L’unica azione che ci resta è la regressione suicida. In che senso?«Appena pubblicato il libro è stato oggetto di polemiche per il titolo, ed in particolare per la singolare parola “suicida”, come se avessi creato una pedagogia del suicidio, ma chi dice così è perché non l’ha letto. In realtà qui si invita alla retroazione, ad un percorso inverso rispetto a quello naturale della nascita. Nel momento in cui veniamo al mondo, si dice “Ah che bello! È nato!”, ma in realtà per come vanno le cose dovremmo dire “Ah che tristezza: si è suicidato!” ma da vivo, perché continua a vivere in questo difetto che è il sociale, dove nulla va bene. Bisognerebbe essere consapevoli che il far nascere, soprattutto nell’ultimo ventennio, è un atto egoista. Per trovare, dunque, quel barlume di vitalità non rimane nient’altro che superare le sovrastrutture, sapere che si sta sprofondando e da lì l’attimo di vitalità si può scorgere.
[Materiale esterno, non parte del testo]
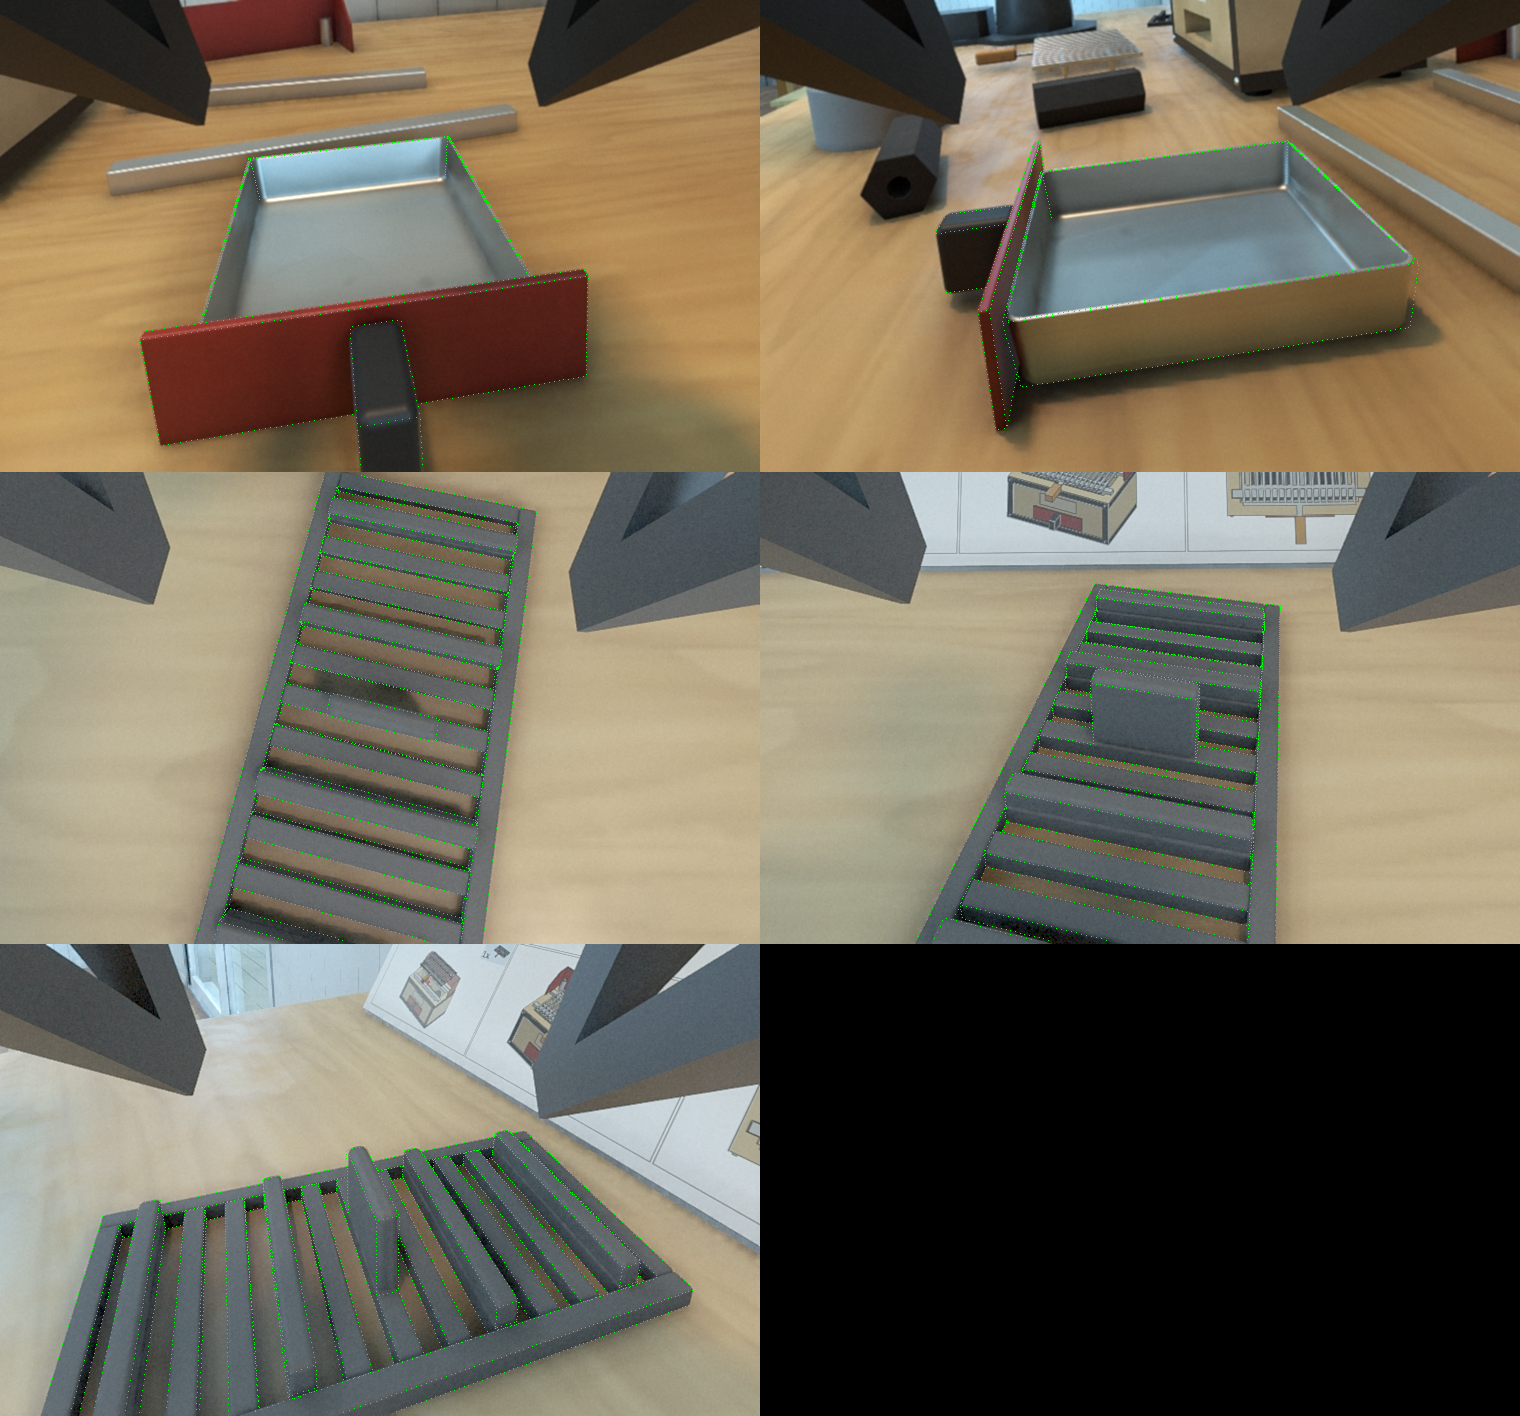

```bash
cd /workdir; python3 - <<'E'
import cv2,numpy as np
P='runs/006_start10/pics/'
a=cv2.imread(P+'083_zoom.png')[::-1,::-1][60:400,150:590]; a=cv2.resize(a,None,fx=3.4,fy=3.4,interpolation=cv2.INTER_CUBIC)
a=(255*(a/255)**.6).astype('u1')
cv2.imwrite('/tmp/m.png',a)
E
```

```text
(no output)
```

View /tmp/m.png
In che modo? Vivendo da suicidati, suicidando e superando l’accademia, i proprio maestri, in modo da reimporsi e vivere con una struttura normale e senza illusioni».
Il libro di Salvatore Massimo Fazio
Non a caso nelle sue opere e nei vari post pubblicati sui social, Fazio si è sempre scagliato contro le Università e le Accademie, tanto da essere definito da molti un “anti-accademico”.«Le università partendo dalle universitas e dalle scholé abbracciavano il concetto di riposo pubblico, ci si incontrava per scambiarsi opinioni, ma adesso è tutta un’altra storia. L’accademia è diventata (almeno nel 40% dei casi) l’imposizione di conoscere a memoria dei testi, che se non sai e lo stronzo di turno, che sta dietro la cattedra, si alza col piede storto al mattino, ti distrugge. E i casi reali di suicidio fisico poi si verificano. Ma non sono i problemi familiari o la fragilità del ragazzo, come affermano i professori quando vengono intervistati. Il problema è questa struttura pessima che è l’università e la scuola. Come riuscire a superare tutto ciò? Suicidando l’errore e le convinzioni che abbiamo per trovare quel barlume di vitalità».
In molti la citano come il fondatore del nichilismo cognitivo, eppure lei sembra rifiutare un po’ tutte le definizioni che le attribuiscono.«In realtà fu il giornalista Luigi Pulvirenti a definire nichilismo cognitivo il mio pessimismo ragionato, ma solo adesso sono arrivato a saperlo spiegare. Inizialmente quando mi chiedevano cosa fosse nemmeno io sapevo cosa rispondere, eppure pure tra i primi risultati di Google alla ricerca sul nichilismo cognitivo usciva Salvatore Massimo Fazio. Fu molto divertente. In realtà il mio è un lasciarsi vivere con più gli aforismi-mitragliate, un’arma di difesa. Rappresenta l’unica azione che ci resta per non darla vinta a chi ci vuole prendere in giro e infine distruggere. Per cui mi lascio vivere, non reagisco, ma prendendo il buono anche del cattivo in modo che nessuno mai possa imporsi. Bisogna solo rispondere mettendo a forte disagio, scandagliare, prendere le viscere e rovesciarle».
Qualche giorno fa su uno dei suoi canali social ha scritto un post pungente sul concertone di Capodanno tenutosi a Catania, nonostante potesse incorrere in una querela.«Querela che infatti non ha tardato ad arrivare. Al giorno d’oggi la querela è diventato uno strumento semplice da utilizzare ma il ruolo del filosofo (attributo che ho spesso rifiutato) è quello di ricercare la conoscenza e di congetturare tutto ciò che accade».